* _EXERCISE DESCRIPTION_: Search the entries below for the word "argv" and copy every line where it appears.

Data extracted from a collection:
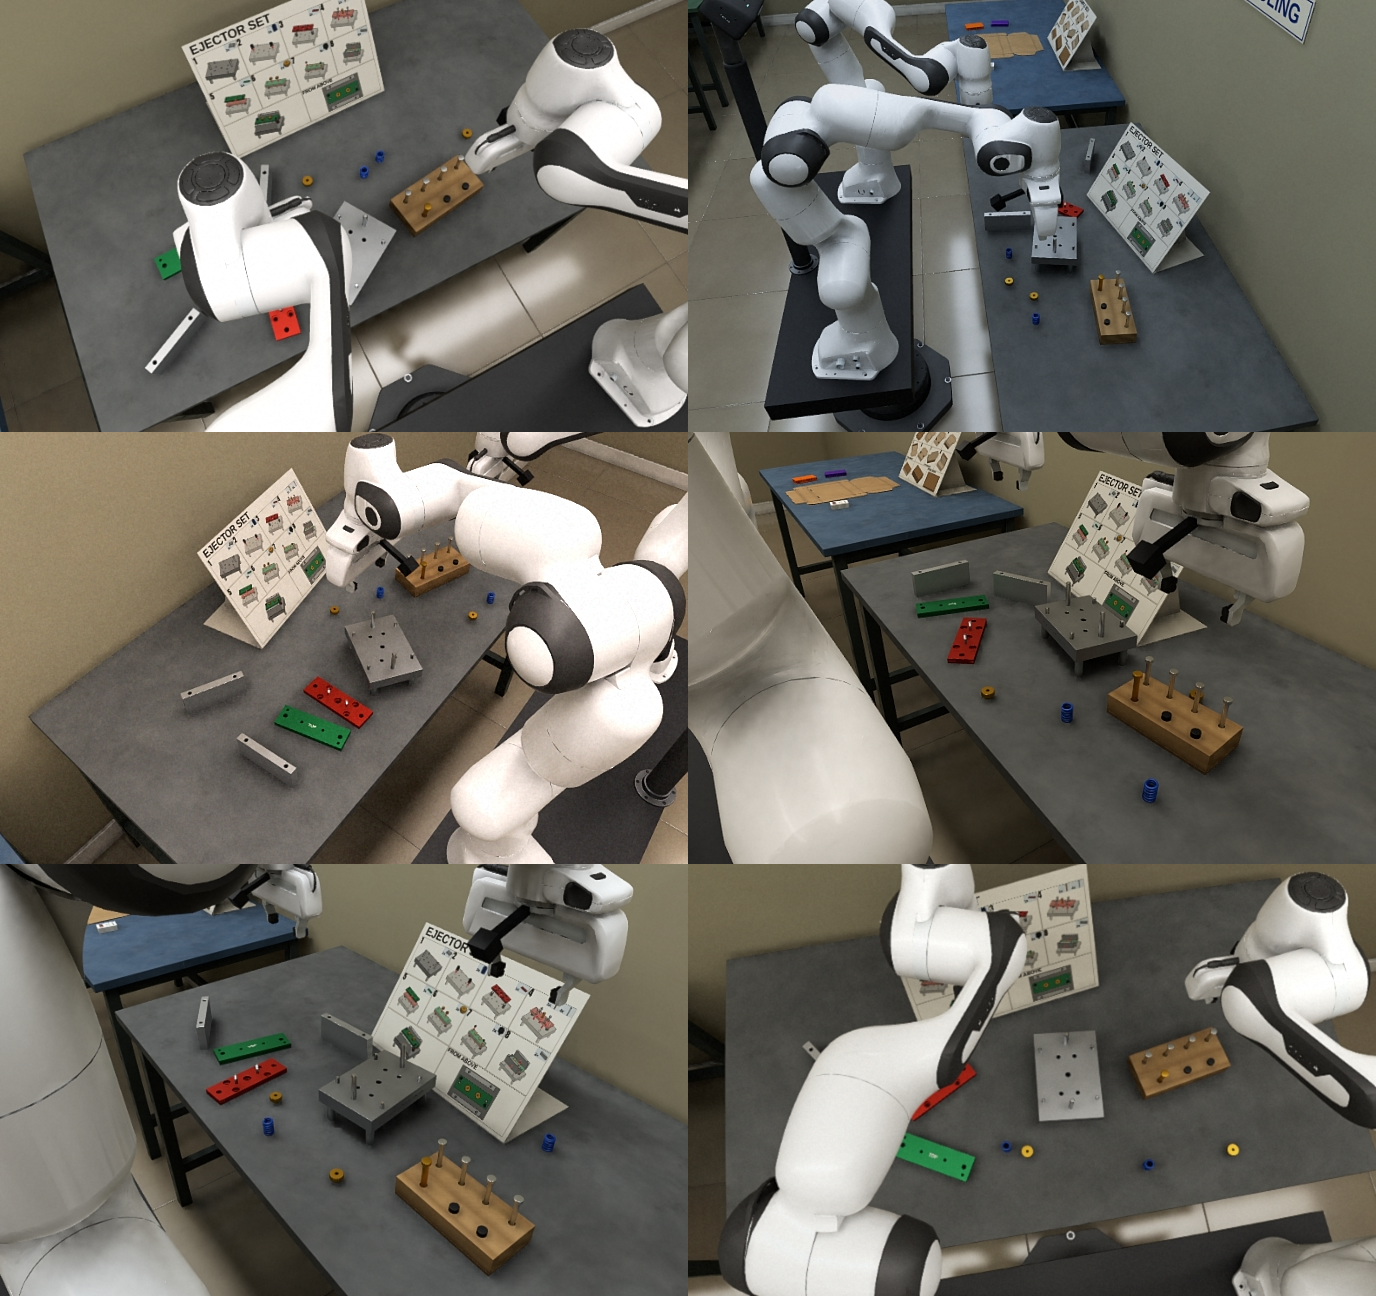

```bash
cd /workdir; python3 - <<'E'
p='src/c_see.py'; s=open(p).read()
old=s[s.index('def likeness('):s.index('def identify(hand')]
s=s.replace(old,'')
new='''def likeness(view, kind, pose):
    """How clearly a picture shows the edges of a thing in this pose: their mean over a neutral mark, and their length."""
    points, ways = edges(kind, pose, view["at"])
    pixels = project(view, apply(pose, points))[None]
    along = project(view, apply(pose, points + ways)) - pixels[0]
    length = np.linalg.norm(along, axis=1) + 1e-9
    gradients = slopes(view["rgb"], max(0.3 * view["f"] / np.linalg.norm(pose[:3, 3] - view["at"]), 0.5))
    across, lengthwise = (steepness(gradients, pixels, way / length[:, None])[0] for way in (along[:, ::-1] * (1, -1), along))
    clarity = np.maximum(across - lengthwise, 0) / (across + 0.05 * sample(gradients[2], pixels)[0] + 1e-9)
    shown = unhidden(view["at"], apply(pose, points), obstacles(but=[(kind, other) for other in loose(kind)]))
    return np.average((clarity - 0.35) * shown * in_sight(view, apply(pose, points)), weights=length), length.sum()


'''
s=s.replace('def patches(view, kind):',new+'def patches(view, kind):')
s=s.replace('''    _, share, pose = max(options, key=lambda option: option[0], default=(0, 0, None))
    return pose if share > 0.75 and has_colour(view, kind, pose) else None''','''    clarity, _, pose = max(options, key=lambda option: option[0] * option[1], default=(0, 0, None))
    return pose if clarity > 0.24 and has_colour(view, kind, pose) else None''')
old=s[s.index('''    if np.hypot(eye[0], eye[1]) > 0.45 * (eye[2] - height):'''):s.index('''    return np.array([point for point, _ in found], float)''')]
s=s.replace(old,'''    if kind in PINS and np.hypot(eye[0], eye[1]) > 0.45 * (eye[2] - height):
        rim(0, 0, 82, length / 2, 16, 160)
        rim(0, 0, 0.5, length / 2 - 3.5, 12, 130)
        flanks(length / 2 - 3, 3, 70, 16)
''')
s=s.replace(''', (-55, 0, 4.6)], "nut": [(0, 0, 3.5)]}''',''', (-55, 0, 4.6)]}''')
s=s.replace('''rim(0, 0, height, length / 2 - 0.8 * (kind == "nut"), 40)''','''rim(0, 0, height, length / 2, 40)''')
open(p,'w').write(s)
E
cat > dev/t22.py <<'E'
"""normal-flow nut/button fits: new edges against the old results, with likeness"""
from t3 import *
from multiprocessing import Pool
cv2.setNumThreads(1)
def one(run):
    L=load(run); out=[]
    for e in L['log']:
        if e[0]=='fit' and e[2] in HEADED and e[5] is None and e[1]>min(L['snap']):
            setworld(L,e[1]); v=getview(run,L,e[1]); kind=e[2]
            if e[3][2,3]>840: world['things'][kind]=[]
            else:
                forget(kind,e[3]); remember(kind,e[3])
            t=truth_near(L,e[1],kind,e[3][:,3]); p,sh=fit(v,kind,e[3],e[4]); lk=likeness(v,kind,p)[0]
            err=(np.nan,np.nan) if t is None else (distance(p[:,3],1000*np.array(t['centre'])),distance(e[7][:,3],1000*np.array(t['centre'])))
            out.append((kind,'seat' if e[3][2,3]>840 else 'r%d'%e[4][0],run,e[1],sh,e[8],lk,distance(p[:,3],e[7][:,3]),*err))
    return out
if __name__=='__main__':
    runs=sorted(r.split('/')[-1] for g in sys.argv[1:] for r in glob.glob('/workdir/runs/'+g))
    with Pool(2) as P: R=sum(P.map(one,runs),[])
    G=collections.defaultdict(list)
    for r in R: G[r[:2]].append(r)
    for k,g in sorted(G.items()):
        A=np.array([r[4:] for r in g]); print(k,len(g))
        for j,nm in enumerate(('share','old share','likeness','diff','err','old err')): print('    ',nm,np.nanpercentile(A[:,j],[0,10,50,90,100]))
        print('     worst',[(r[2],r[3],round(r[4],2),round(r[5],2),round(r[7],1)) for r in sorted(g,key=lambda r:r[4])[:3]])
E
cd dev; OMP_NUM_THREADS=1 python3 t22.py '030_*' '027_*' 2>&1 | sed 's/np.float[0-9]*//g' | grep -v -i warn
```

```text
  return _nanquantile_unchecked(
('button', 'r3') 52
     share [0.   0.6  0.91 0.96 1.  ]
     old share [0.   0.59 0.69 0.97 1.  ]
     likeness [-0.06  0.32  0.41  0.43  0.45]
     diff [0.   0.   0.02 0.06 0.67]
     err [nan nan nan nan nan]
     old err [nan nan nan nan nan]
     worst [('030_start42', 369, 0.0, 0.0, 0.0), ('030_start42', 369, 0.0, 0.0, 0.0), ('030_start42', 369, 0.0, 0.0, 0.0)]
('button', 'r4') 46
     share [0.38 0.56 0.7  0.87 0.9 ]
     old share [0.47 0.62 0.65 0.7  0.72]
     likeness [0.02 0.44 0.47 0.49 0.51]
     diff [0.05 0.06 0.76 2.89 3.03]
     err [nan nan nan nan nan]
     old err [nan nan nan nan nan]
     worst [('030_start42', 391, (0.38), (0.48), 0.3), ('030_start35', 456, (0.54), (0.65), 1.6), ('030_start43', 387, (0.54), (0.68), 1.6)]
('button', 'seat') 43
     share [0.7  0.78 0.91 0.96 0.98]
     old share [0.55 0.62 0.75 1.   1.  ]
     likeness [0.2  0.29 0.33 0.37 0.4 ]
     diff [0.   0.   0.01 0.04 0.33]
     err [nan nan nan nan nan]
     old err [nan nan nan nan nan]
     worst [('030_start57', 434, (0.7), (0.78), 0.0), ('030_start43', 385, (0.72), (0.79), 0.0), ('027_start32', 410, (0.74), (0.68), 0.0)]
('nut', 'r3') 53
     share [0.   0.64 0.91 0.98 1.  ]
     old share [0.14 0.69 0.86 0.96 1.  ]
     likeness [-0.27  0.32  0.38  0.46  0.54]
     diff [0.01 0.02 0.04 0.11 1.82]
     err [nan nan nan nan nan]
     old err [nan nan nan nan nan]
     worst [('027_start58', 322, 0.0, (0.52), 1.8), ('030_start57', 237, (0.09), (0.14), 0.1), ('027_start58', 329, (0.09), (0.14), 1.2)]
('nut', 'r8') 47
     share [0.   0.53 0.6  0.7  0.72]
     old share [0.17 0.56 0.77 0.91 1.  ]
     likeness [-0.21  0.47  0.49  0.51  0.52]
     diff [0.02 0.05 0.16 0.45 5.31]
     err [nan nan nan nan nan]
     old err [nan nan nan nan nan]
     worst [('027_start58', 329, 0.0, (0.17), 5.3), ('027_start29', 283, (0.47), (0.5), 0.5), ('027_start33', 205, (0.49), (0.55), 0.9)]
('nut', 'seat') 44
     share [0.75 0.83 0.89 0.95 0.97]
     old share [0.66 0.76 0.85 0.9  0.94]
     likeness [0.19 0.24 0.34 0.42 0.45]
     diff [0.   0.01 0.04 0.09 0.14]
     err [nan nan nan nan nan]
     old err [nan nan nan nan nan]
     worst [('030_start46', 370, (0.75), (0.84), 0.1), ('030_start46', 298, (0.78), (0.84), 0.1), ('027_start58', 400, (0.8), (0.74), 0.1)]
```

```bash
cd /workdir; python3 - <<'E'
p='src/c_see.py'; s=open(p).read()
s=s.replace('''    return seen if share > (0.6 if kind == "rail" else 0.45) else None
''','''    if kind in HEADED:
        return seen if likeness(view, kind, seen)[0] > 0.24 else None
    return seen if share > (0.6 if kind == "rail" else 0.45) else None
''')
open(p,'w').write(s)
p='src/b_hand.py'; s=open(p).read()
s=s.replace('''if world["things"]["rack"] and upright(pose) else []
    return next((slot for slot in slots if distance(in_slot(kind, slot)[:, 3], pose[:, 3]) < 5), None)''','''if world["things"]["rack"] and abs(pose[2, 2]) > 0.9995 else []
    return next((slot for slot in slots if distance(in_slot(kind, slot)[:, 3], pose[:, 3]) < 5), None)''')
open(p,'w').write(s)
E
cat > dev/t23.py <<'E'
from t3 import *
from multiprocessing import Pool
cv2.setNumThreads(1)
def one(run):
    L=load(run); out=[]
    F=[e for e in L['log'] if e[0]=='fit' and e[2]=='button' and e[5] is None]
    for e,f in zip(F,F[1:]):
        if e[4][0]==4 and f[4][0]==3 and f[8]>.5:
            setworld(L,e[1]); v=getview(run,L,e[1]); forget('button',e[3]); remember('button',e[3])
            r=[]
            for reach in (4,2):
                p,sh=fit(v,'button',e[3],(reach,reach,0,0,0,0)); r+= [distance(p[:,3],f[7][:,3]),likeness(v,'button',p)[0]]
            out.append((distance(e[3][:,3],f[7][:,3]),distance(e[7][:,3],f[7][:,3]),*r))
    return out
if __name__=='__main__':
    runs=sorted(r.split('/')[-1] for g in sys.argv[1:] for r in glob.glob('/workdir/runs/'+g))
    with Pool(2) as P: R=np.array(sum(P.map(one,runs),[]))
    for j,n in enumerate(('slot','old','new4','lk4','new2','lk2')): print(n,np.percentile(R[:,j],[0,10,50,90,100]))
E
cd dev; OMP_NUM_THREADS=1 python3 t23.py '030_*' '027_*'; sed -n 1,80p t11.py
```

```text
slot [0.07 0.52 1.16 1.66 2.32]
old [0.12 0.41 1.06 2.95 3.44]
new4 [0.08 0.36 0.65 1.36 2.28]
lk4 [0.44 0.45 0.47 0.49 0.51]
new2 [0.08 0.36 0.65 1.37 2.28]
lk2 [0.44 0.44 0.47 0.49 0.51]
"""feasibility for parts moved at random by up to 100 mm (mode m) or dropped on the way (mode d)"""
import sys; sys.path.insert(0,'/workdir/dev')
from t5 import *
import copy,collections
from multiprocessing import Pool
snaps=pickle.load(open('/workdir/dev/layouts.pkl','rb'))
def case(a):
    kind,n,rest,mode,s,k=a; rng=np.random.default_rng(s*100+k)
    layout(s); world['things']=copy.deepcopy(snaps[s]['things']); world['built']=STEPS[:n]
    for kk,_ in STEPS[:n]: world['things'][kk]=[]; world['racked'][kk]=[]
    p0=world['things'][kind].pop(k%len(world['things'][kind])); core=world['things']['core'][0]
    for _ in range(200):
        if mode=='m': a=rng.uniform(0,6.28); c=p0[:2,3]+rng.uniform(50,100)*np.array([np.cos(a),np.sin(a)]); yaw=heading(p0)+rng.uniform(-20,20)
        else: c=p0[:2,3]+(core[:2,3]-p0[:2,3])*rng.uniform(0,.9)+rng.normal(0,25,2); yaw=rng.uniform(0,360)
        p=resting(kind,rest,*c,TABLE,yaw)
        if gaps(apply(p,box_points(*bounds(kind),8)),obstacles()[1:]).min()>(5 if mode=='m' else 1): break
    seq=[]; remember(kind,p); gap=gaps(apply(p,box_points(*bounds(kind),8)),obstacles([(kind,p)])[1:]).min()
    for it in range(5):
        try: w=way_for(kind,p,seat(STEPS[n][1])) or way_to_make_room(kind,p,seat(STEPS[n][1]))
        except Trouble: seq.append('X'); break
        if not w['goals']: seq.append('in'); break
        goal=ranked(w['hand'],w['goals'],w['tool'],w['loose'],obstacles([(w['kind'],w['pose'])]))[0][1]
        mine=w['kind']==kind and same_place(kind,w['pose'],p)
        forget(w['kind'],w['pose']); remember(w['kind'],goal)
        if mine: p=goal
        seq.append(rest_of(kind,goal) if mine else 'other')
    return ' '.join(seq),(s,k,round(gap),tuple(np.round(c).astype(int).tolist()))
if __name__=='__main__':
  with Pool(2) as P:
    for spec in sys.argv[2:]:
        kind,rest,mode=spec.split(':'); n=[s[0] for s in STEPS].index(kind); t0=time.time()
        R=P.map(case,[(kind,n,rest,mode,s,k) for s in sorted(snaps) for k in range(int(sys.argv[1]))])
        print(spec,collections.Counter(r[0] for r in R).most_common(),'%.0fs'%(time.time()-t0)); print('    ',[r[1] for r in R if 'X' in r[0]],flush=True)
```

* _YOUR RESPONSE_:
    runs=sorted(r.split('/')[-1] for g in sys.argv[1:] for r in glob.glob('/workdir/runs/'+g))
    runs=sorted(r.split('/')[-1] for g in sys.argv[1:] for r in glob.glob('/workdir/runs/'+g))
    for spec in sys.argv[2:]:
        R=P.map(case,[(kind,n,rest,mode,s,k) for s in sorted(snaps) for k in range(int(sys.argv[1]))])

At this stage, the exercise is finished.